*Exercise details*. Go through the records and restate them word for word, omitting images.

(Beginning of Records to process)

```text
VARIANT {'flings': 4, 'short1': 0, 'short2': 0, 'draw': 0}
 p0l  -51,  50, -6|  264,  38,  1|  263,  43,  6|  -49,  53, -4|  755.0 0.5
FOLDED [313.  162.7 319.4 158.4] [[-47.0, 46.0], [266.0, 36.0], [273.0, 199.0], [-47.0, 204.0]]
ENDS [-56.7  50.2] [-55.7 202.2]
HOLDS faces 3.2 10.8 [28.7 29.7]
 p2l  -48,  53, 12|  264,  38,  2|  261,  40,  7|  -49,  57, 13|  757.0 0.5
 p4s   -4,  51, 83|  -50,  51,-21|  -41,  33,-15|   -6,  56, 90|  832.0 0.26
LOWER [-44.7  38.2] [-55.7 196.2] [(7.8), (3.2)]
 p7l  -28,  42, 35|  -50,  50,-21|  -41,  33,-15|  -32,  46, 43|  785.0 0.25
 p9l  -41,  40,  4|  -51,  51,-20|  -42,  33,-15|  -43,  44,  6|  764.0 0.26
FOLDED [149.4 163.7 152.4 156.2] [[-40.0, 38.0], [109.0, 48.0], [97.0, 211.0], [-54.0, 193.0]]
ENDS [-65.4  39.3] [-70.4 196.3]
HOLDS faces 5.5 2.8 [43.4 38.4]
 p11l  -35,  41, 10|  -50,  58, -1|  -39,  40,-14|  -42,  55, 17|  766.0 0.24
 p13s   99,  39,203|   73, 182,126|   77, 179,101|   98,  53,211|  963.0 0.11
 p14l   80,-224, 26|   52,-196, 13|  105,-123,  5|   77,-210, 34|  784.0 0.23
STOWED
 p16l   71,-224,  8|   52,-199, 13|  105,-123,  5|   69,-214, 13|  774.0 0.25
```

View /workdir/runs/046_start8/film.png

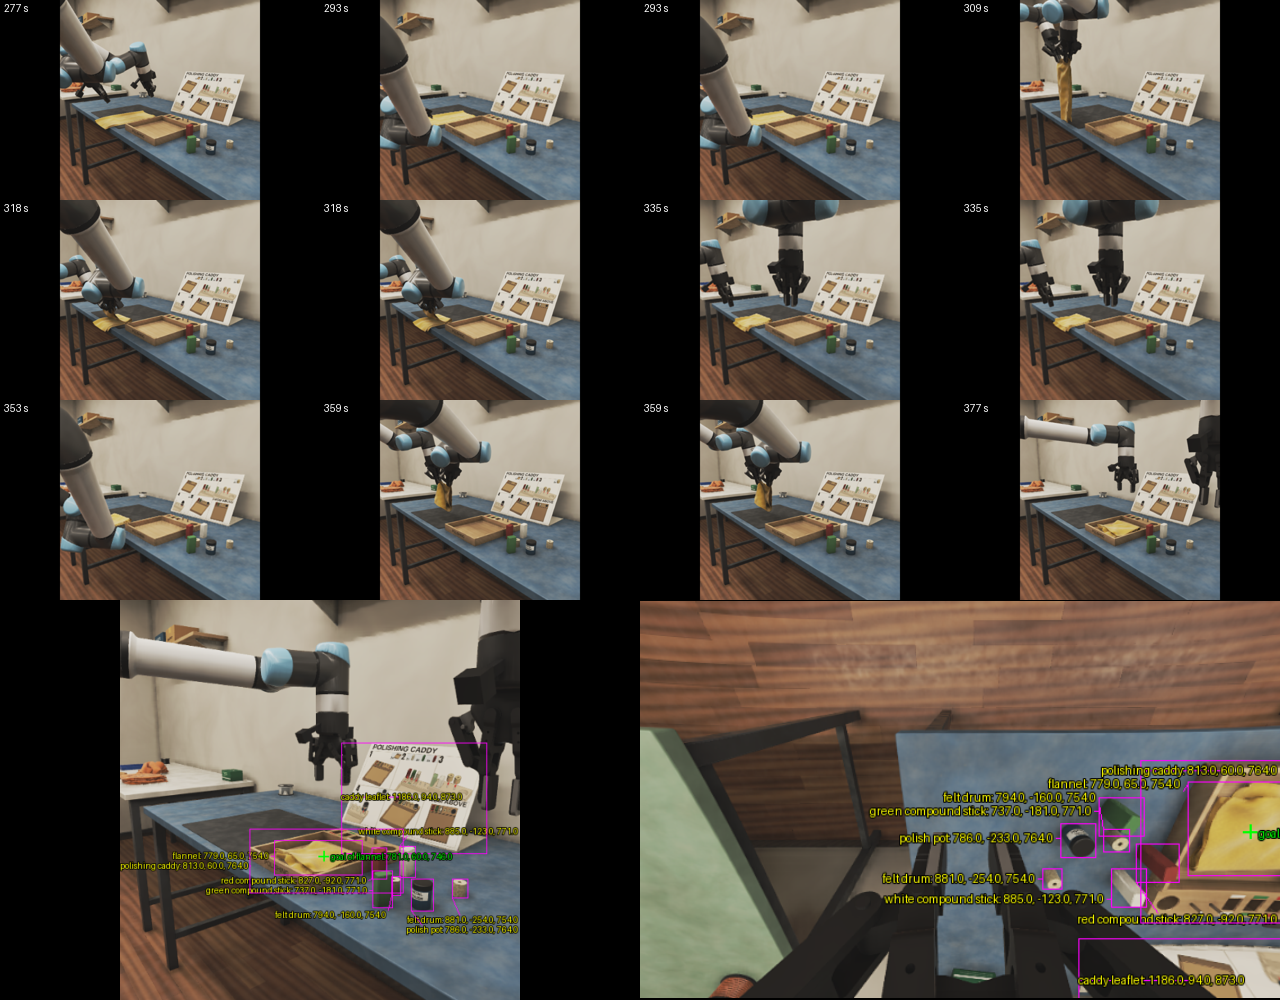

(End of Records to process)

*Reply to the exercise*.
```text
VARIANT {'flings': 4, 'short1': 0, 'short2': 0, 'draw': 0}
 p0l  -51,  50, -6|  264,  38,  1|  263,  43,  6|  -49,  53, -4|  755.0 0.5
FOLDED [313.  162.7 319.4 158.4] [[-47.0, 46.0], [266.0, 36.0], [273.0, 199.0], [-47.0, 204.0]]
ENDS [-56.7  50.2] [-55.7 202.2]
HOLDS faces 3.2 10.8 [28.7 29.7]
 p2l  -48,  53, 12|  264,  38,  2|  261,  40,  7|  -49,  57, 13|  757.0 0.5
 p4s   -4,  51, 83|  -50,  51,-21|  -41,  33,-15|   -6,  56, 90|  832.0 0.26
LOWER [-44.7  38.2] [-55.7 196.2] [(7.8), (3.2)]
 p7l  -28,  42, 35|  -50,  50,-21|  -41,  33,-15|  -32,  46, 43|  785.0 0.25
 p9l  -41,  40,  4|  -51,  51,-20|  -42,  33,-15|  -43,  44,  6|  764.0 0.26
FOLDED [149.4 163.7 152.4 156.2] [[-40.0, 38.0], [109.0, 48.0], [97.0, 211.0], [-54.0, 193.0]]
ENDS [-65.4  39.3] [-70.4 196.3]
HOLDS faces 5.5 2.8 [43.4 38.4]
 p11l  -35,  41, 10|  -50,  58, -1|  -39,  40,-14|  -42,  55, 17|  766.0 0.24
 p13s   99,  39,203|   73, 182,126|   77, 179,101|   98,  53,211|  963.0 0.11
 p14l   80,-224, 26|   52,-196, 13|  105,-123,  5|   77,-210, 34|  784.0 0.23
STOWED
 p16l   71,-224,  8|   52,-199, 13|  105,-123,  5|   69,-214, 13|  774.0 0.25
```

View /workdir/runs/046_start8/film.png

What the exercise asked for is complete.